Истопники есть, да такие, что за их работу беспокоиться не приходится.
Им котельную и поручим, еще одну нагрузку дадим, — пока они только кипятковыми речками ведают и родниками горячими. Надеюсь, сообразили, о ком или, точнее, о чем я говорю?
Конечно, сообразил! Юнге Загадкину да не сообразить! Но если научный работник шутит, почему и мне не пошутить? Моряки шутку любят…
Сделал я непонятливое лицо, спрашиваю, будто ни о чем не догадываясь:
— А как ведут себя истопники ваши? Не жалуетесь на их работу?

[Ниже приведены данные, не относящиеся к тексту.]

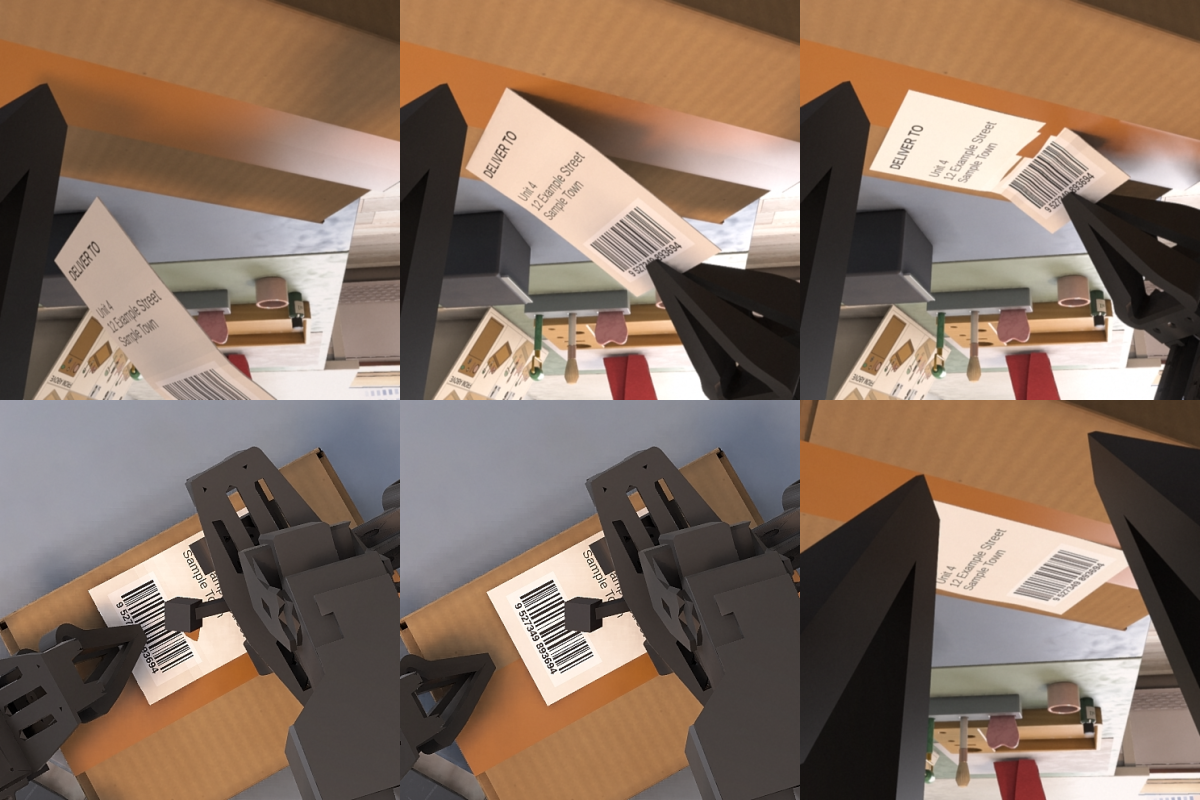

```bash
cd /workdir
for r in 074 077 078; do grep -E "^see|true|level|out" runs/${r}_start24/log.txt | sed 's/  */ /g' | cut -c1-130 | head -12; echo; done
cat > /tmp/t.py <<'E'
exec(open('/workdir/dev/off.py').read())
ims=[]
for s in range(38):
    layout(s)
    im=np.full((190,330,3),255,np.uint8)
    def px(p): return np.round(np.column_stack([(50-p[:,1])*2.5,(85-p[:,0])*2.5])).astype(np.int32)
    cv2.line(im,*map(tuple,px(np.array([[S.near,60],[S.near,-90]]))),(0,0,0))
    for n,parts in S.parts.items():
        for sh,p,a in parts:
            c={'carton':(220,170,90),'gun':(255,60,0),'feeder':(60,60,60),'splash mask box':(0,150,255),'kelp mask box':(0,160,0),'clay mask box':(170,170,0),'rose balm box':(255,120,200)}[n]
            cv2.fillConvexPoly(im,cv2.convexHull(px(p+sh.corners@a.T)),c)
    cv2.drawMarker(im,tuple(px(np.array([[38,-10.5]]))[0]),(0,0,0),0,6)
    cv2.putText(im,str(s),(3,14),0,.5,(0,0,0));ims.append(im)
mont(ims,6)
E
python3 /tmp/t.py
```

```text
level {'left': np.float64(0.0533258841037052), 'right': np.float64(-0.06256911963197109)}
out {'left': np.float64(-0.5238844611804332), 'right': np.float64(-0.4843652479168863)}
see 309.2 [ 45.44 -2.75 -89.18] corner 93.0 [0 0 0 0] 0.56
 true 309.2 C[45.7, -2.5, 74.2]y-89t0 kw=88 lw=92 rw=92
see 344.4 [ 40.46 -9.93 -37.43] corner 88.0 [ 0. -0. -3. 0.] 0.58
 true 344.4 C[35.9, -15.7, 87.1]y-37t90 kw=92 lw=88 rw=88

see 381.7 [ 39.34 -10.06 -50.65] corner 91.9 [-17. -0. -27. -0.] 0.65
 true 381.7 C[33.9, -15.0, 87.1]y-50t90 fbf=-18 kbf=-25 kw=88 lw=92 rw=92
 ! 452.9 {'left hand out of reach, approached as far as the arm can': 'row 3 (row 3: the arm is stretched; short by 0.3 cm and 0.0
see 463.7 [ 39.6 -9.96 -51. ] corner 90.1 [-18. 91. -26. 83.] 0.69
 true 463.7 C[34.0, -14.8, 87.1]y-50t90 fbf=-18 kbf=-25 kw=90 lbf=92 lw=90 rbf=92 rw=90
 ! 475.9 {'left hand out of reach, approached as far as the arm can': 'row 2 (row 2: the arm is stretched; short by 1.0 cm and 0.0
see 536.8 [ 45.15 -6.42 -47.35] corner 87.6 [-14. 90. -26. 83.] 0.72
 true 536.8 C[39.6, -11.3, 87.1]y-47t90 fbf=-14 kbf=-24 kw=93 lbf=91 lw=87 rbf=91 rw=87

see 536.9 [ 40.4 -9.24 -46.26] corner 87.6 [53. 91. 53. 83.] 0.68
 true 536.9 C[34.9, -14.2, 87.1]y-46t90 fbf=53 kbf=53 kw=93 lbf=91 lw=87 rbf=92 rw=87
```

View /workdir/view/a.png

— Истопники безотказные — круглые сутки из года в год работают, ни выходных дней, ни смены не просят, да и в зарплате не нуждаются. Правда, постоянный присмотр за ними требуется: как бы не набедокурили. Безобразничать они иногда любят, но это, пожалуй, простить можно: работенки тяжелой много, надо ж истопникам душу отвести… Но к ним хорошие смотрители приставлены. Вот мой сосед как раз таким смотрителем работает…
Тот, который на стужу жаловался, поддакивает:
— Верно, бывает балуют истопники. Обычно-то они спокойны, молча трубки свои покуривают — это излюбленное их занятие, — но порой найдет на них, расшумятся, пепел из трубок начнут вытряхивать, камнями кидаться, нередко на людей горячим тестом плескать. Теста этого у них в избытке. Как разойдутся, целыми потоками его выливают. Но мы привыкли за истопниками смотреть, характеры их узнали. За несколько дней наперед угадываем, когда они баловать начнут — куда камни будут швырять, куда тесто выплескивать. Тогда мы окрестный народ предупреждаем, чтобы поостерегся, пока истопники не уймутся. На их горячем тесте мы даже кататься научились. Течет оно быстро, а мы вскакиваем на него, проезжаем несколько километров, пробуем тесто…
— Это что ж, развлечение у вас такое?
— Не совсем развлечение, а катаемся. Доведется быть в наших краях — милости просим в гости. Всё покажем — и истопников, и кипятковые речки, и на горячем тесте кататься обучим…
Поблагодарил я научных работников за приглашение, беседой с ними весьма доволен остался. Они обо мне слышали, знали, что юнга Загадкин из-за своего любопытства не раз впросак попадал, и решили подшутить надо мной. Но я их замысел разгадал, не поддался! А вот что под землей готовую котельную для электростанции нашли, что на горячем тесте кататься можно и время буйства истопников за несколько дней угадывать, известно мне не было.
Это и есть те необычные новости, о которых в начале рассказа упомянул…
Гудок над бухтой
У бетонной пристани стояли под погрузкой торговые шхуны, поодаль покачивались на воде рыбацкие парусники. Небольшой пляж возле городка был полон детворы. Ребятишки бежали навстречу приливной волне, бросались на ее гребень, и волна несла их обратно к пляжу.
Едва мы пришвартовались и капитан, сойдя на берег, скрылся в пристанском здании, увенчанном вышкой с флюгерами, как над бухтой зазвучал пронзительный, резкий гудок.
Советские корабли — не частые гости в этой далекой бухте. Я подумал, что гудок приветствует появление нашего судна, и с гордостью посмотрел на родной флаг, реявший на корме. Однако голос гудка мне не понравился: в нем было что-то тревожное, раздражающее. Не походил гудок и на сигнал о начале или окончании работы — он длился и длился, будто его забыли остановить.